Sa Majesté Bao Daï lui a dit très franchement ce qu’il pensait de la situation, en particulier dans le Sud-Est asiatique, en y situant le rôle qu’y pouvait jouer le gouvernement vietnamien. Il n’a pas dissimulé que, depuis son arrivée en Indochine au mois d’avril, il avait eu plusieurs fois quelque inquiétude et quelques doutes sur les chances de réussite de son « expérience », mais il a ajouté que, désormais, il estimait être absolument en mesure de mener à bien sa tâche si les communistes chinois n’intervenaient pas dans les affaires vietnamiennes. Il a cependant précisé que les progrès seraient lents et qu’il faudrait du temps pour réaliser pleinement l’œuvre qu’il s’était assignée.

Le Commissaire général lui ayant demandé si le fait que le Viêtnam avait été élu à l’ECAFE2 par les seuls Occidentaux n’avaient pas provoqué de réactions fâcheuses en Indochine, l’Empereur a répondu qu’il n’en était rien ou du moins que les quelques commentaires défavorables recueillis à ce propos étaient négligeables par rapport au succès évident même à l’égard du peuple asiatique, que constituait l’élection ainsi acquise.

Dans l’ensemble, M. MacDonald a été très favorablement impressionné par l’exposé du souverain et celui-ci, de son côté, s’est montré fort satisfait aussi bien du message transmis de la part de M. Bevin que des bonnes dispositions montrées par le Commissaire général anglais.

Il est indéniable que, de part et d’autre, les deux interlocuteurs étaient animés, avant même de se rencontrer, du désir de tirer meilleur parti de leur entretien qui pouvait justifier et consolider leurs politiques respectives, mais il n’en demeure pas moins qu’ils ne prévoyaient ni l’un ni l’autre autant de sincérité et de compréhension réciproque.

Je suis persuadé, pour ma part, que cette entrevue aura considérablement raffermi les espoirs que M. MacDonald pouvait avoir en ce qui concerne les chances de succès du gouvernement Bao Daï et confirme son désir de faire reconnaître ce gouvernement tant par Londres que par les puissances asiatiques sur lesquelles la Grande-Bretagne a encore quelque influence.

Sa Majesté Bao Daï y aura acquis également une plus grande confiance dans ses capacités de « rayonnement intérieur » et ce n’est pas là un élément négligeable dans les circonstances actuelles.

Le Commissaire général britannique se rend maintenant à Phnom-Penh et à Angkor d’où il repartira pour deux jours au Tonkin. Il est accompagné par le consul général de Grande-Bretagne à Saïgon et par mon conseiller diplomatique, Monsieur du Gardier. Je le retrouverai à Saïgon lundi prochain 21 novembre, pour les séances de travail prévues avec ses collaborateurs.

(Direction d’Asie-Océanie, Malaisie, volume 15)

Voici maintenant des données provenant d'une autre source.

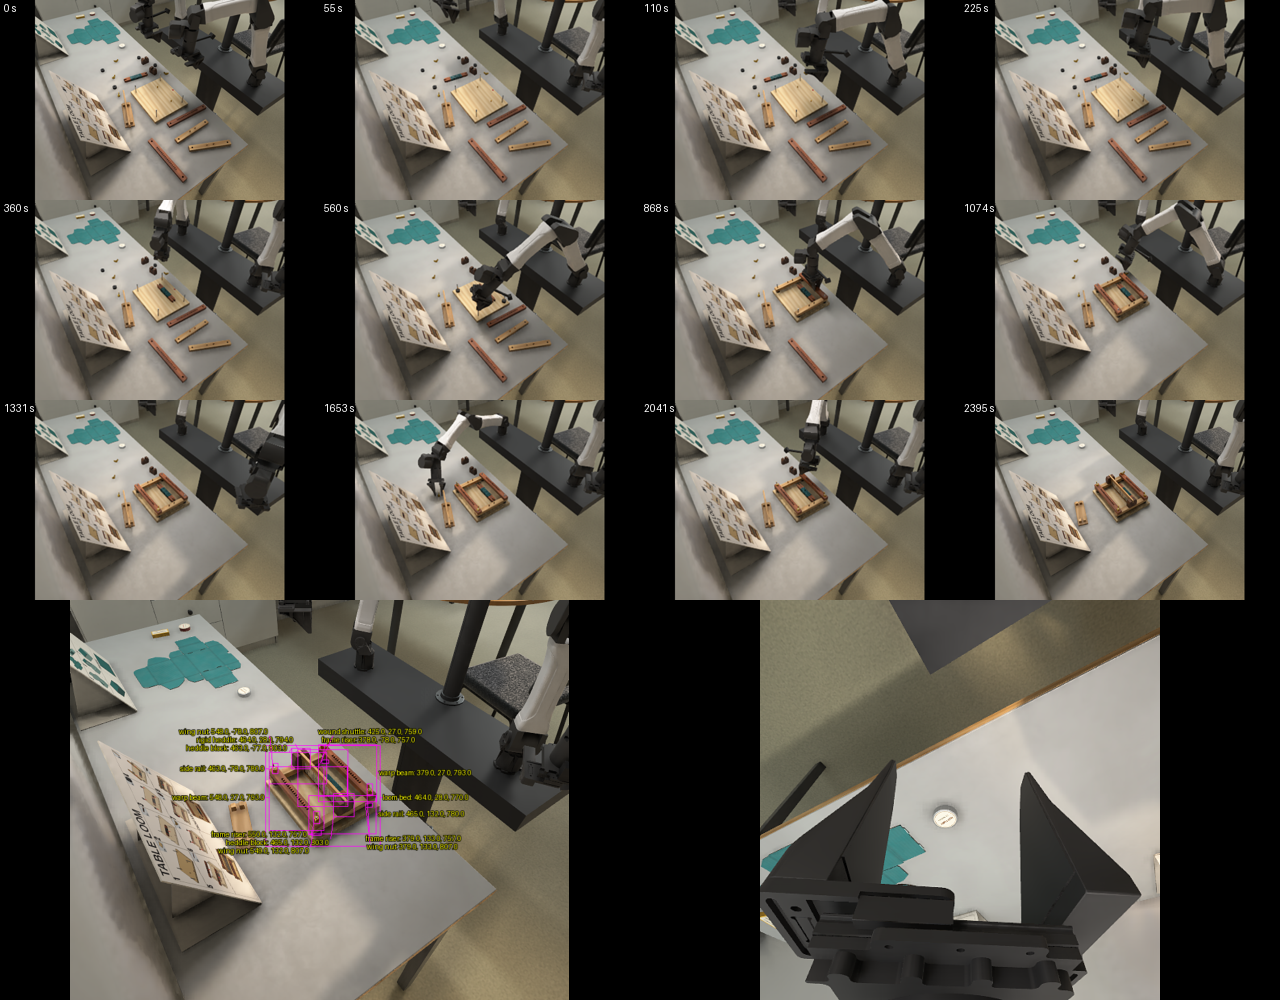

1 Prière de communiquer à Diplomatie sous n° 352. Note manuscrite : « C[ommuni] quer Londres, Washington, G. Picot. f[ai]t 22/11. Demander à FOM si on peut donner lecture du présent télégramme à l’ambassade des EU à Paris ».

2 ECAFE : Economic Commission for Asia and Far East, soit la commission économique [des Nations unies] pour l’Asie et l’Extrême-Orient.